Mitigation technologies have been proposed that include: nuclear power, fuel switching (using fuels with lower carbon content, such as replacing oil or coal with natural gas), reforestation, renewable energies, energy conservation and improved energy efficiency. In addition, to address shocks to our system such as human health impacts, we will need to focus on the maintenance and improvement of our public health care systems and their responsiveness to changing climate conditions and to identifying vulnerable populations.

Adaptation

Our policymakers need to find the right incentive structures to get everyone to move in the right direction. There are two choices: change our lives through the exercise of restraint, or change in response to environmental catastrophe. Human capacity to exercise restraint is a source of hope, whether the restraint comes from new knowledge or gut-level compassion. Most of us do not live anywhere near the poverty level, we have room to reduce our consumption without undercutting our quality of life – "all but the poorest of us could choose to lead materially simpler lives, and thereby do less harm and reap more joy."48 But this is a hard sell to the general public unless such "joy" is truly and clearly attainable—and feels as much like independent choice as current lifestyles.
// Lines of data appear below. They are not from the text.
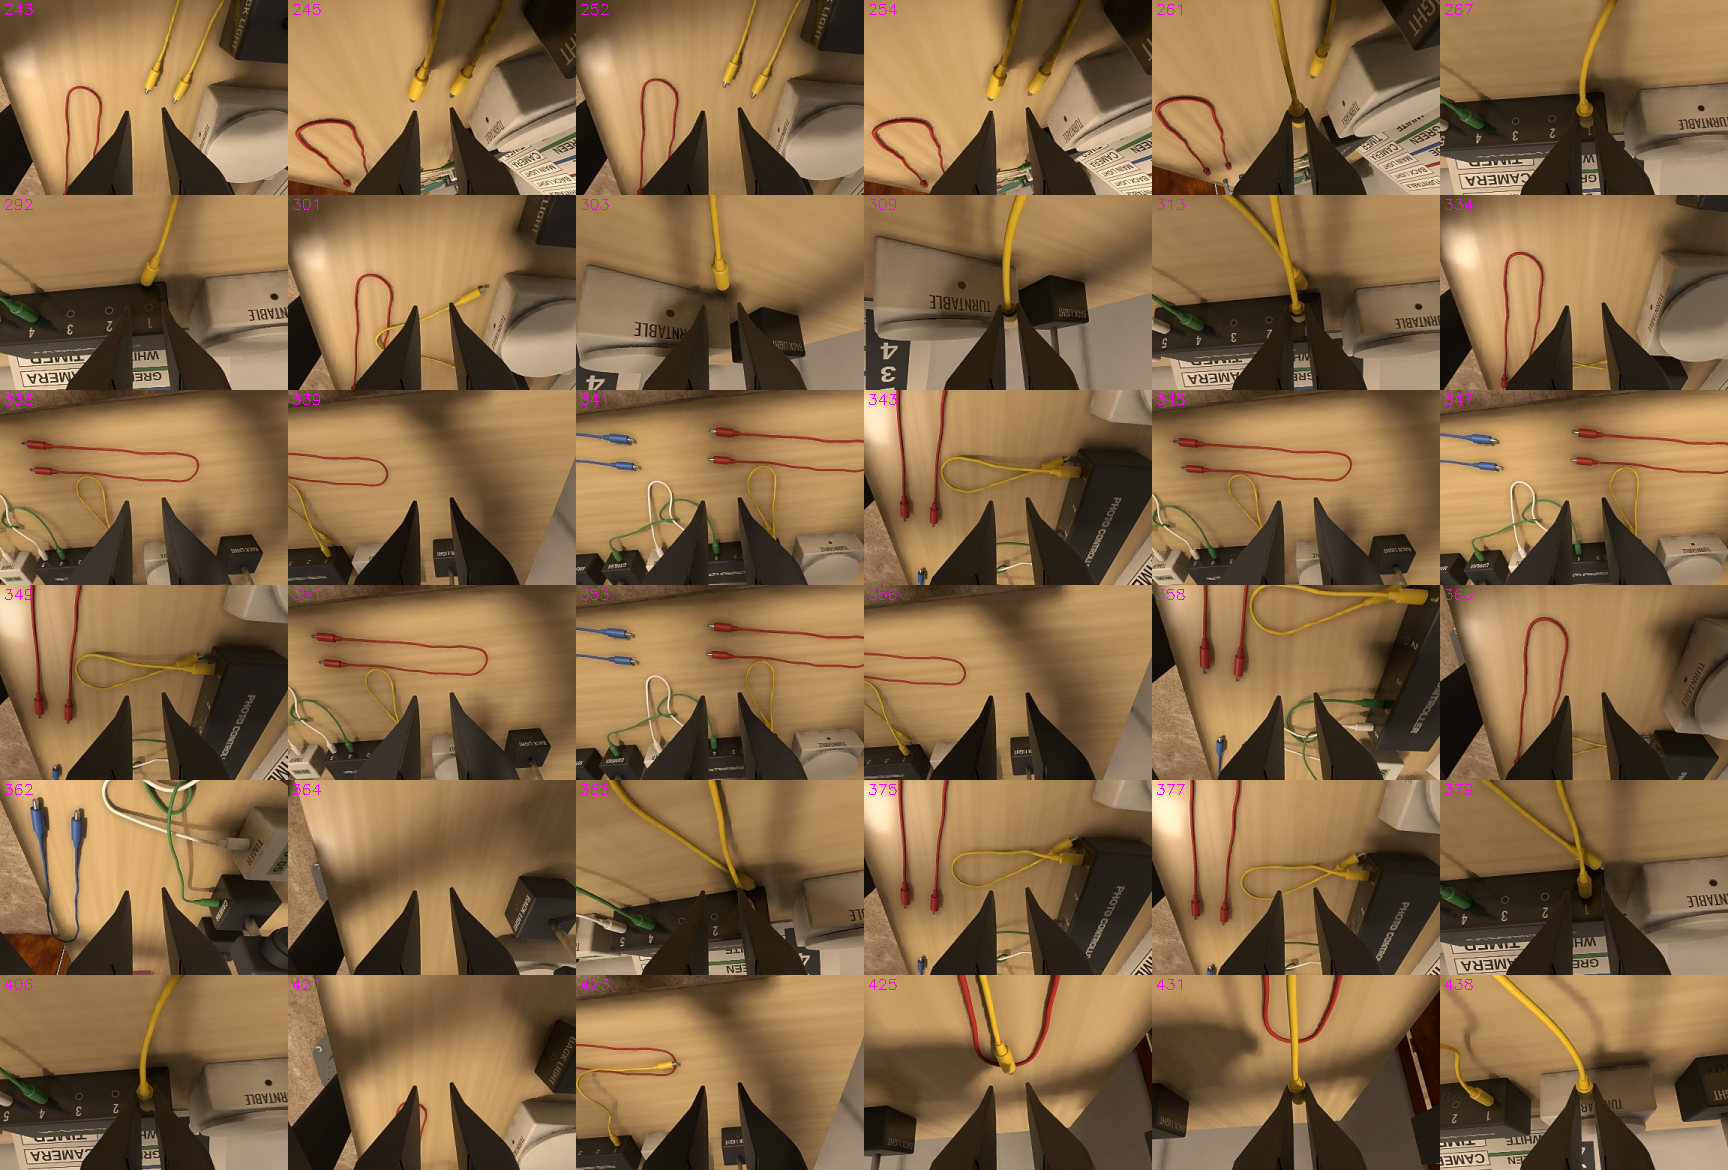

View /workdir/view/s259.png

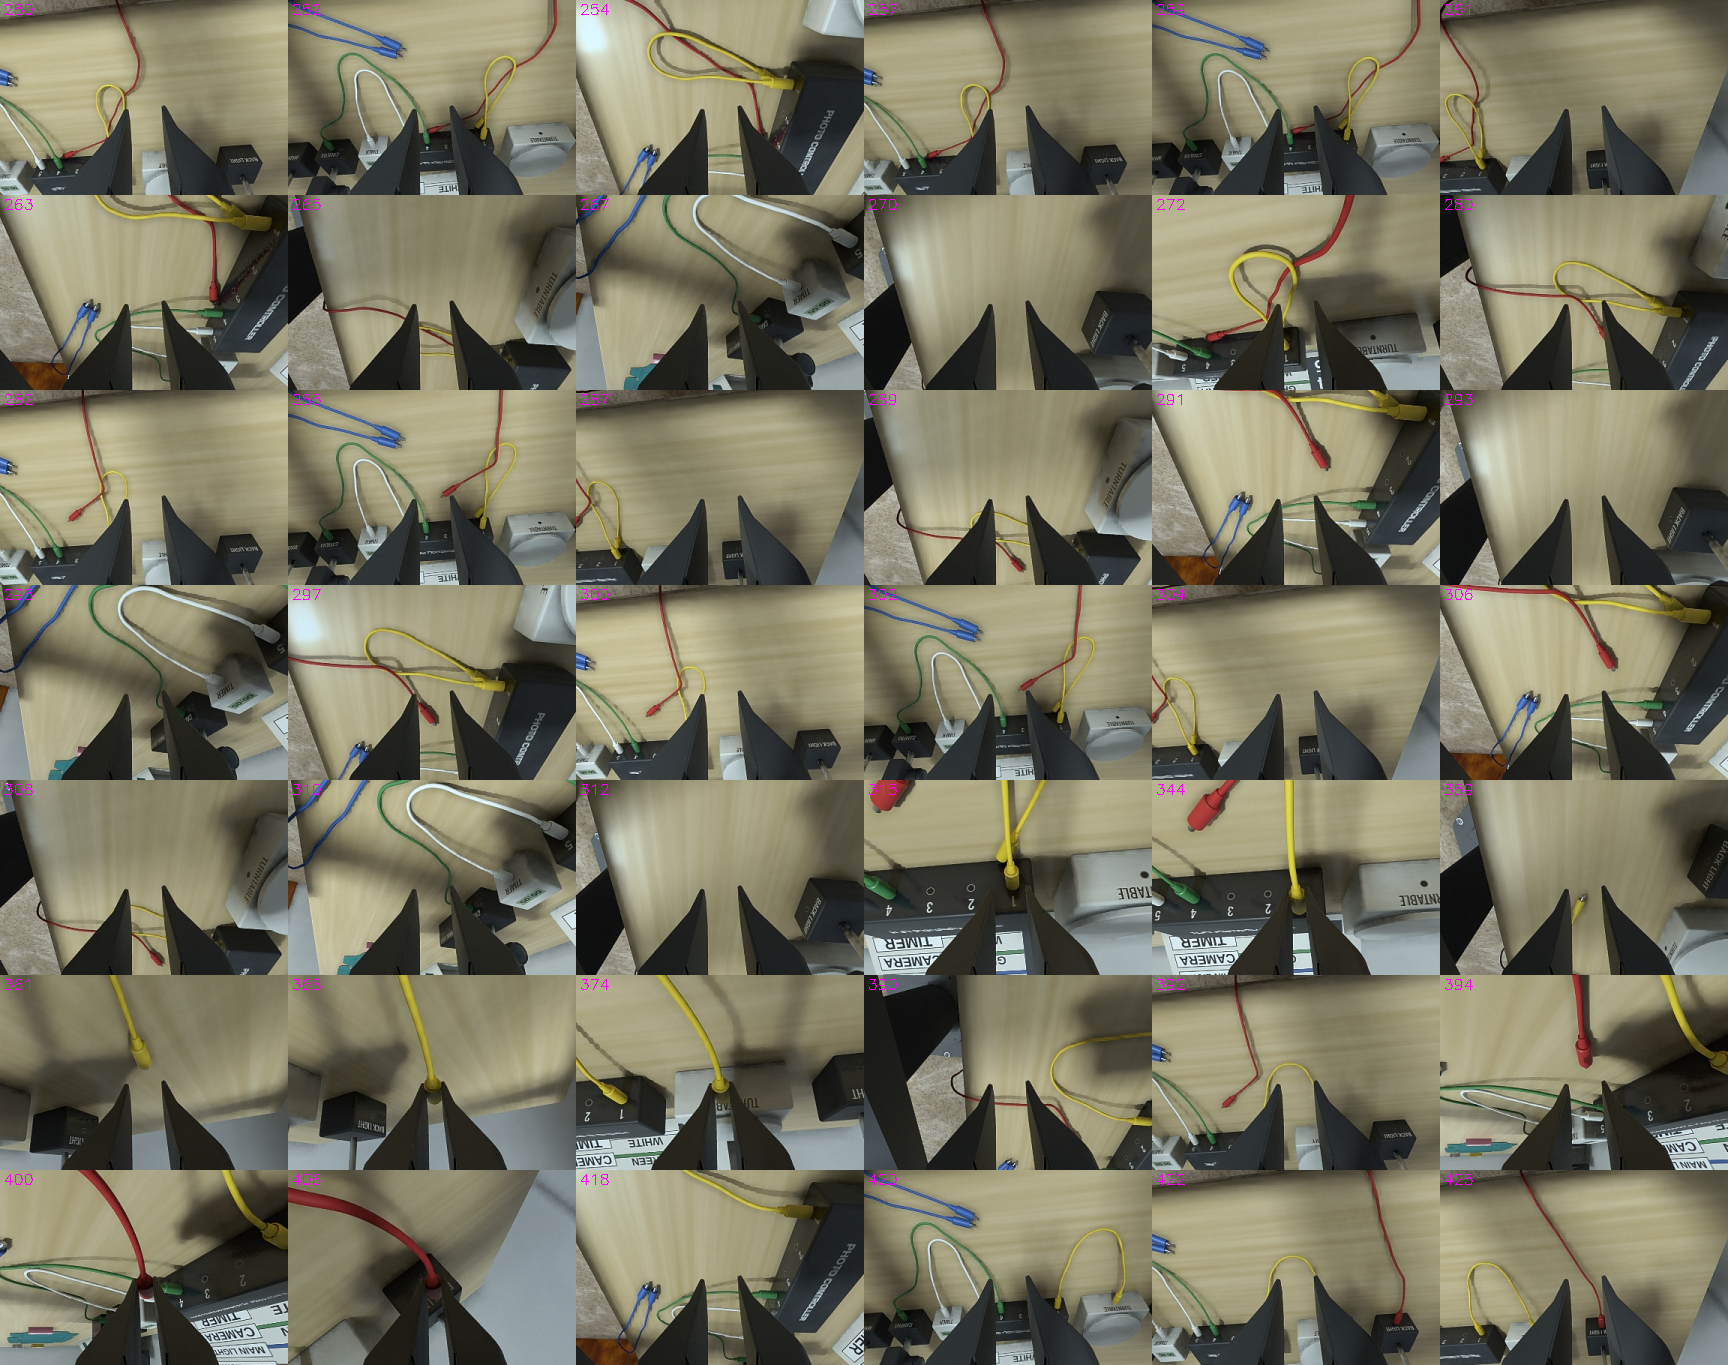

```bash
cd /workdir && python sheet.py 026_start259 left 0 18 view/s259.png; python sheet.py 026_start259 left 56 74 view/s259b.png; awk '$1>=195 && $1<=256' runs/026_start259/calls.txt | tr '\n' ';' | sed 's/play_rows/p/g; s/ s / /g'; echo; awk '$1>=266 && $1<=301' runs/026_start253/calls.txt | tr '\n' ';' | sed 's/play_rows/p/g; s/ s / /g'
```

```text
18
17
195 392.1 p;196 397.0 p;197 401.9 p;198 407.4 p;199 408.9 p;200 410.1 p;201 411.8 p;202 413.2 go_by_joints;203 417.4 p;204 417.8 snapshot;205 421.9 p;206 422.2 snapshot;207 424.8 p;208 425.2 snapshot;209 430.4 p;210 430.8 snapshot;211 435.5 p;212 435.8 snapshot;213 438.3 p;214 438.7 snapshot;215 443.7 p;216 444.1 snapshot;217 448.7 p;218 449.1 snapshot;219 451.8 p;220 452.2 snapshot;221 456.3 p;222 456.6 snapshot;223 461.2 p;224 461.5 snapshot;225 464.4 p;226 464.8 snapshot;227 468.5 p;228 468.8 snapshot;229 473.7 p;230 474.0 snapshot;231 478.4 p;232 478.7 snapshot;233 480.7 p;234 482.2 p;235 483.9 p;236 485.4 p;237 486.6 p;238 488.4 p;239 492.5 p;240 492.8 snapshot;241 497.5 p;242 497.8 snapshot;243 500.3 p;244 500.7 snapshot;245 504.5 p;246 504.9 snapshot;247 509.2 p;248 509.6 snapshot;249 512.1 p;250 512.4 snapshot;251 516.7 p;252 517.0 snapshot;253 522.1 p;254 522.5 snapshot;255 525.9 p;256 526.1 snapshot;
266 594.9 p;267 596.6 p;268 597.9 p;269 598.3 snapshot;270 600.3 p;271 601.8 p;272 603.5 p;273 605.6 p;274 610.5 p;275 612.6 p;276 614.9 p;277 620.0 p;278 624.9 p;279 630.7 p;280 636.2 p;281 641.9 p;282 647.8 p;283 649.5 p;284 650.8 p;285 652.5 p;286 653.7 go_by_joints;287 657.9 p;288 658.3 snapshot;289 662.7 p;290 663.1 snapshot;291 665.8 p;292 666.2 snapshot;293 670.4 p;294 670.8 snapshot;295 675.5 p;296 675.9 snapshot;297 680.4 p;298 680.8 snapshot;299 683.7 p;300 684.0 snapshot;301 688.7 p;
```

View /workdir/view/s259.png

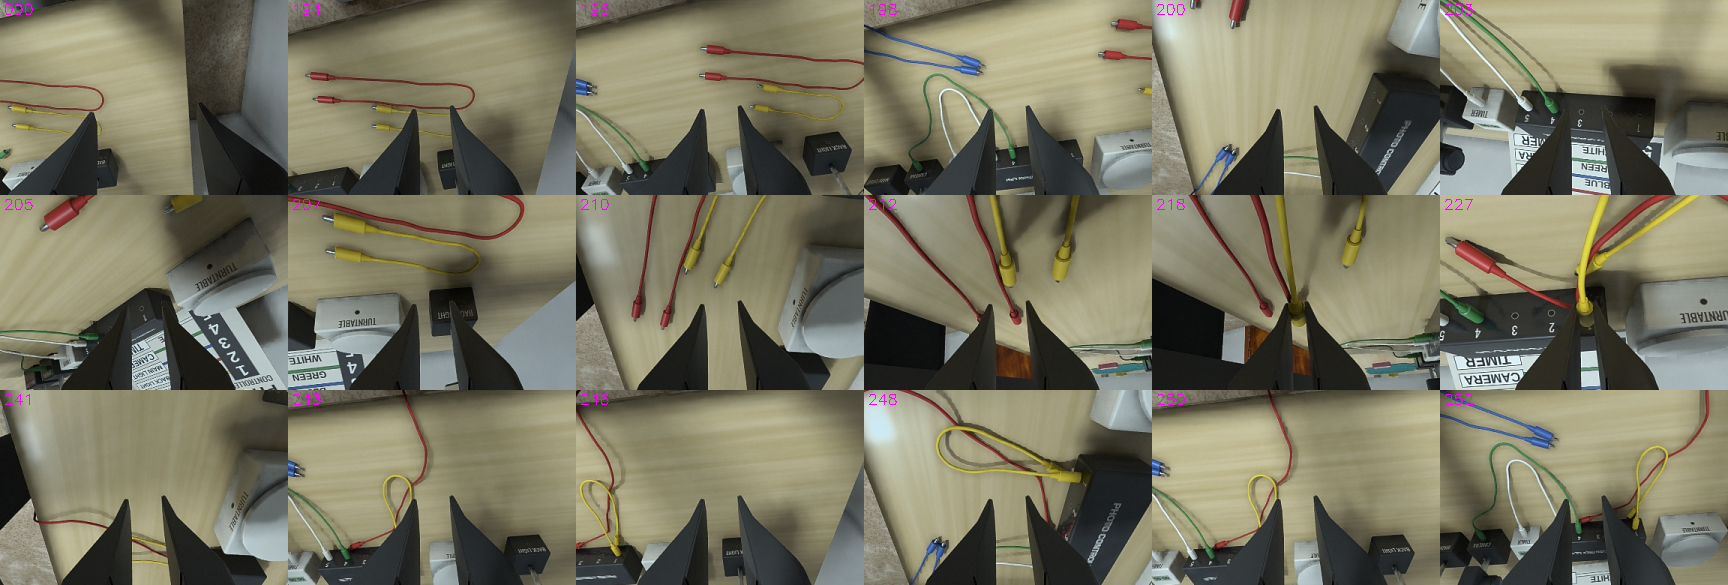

The fundamental climate change adaptation message is about coping with constant change in comparison to what we have come to expect. The past 10,000 years, during which modern civilization arose, has been a period of climate stability relative to what we know of earth's history. However, that stability, and the predictability for food production, travel, and where and how we build things, may be put into question when we ask what the oscillations from our perturbation of the climate system will look like.

More coastal areas will need to build structures to withstand stronger storms. We will have to retreat from the beach, giving the ocean the room it needs to expand. In 1998, NOAA summarized the coastal responses as follows:

(1) Accommodate. Vulnerable areas continue to be occupied, accepting the greater degree of effects, e.g., flooding, saltwater intrusion, and erosion; advanced coastal management used to avoid the worst impacts; improved early warning of catastrophic events; and building codes modified to strengthen structures.

(2) Protect. Vulnerable areas, particularly population centers, high-value economic activities, and critical natural resources, are defended by sea walls, bulkheads, saltwater intrusion barriers; other infrastructure investments are made; and "soft" structural options such as periodic beach re-nourishment, landfill, dune maintenance or restoration, and wetlands creation are carried out.

(3) Retreat. Existing structures and infrastructure in vulnerable areas are abandoned, inhabitants are resettled, government subsidies are withdrawn, and new development is required to be set back specific distances from the shore, as appropriate.

In its latest edition, of Basins and Coasts, USAID’s newsletter on integrated management of coastal and freshwater systems, editor James Tobey has assembled a series of articles on climate change vulnerability and adaptation for coastal residents around the world21.  The mainstreaming of climate and the oceans has begun.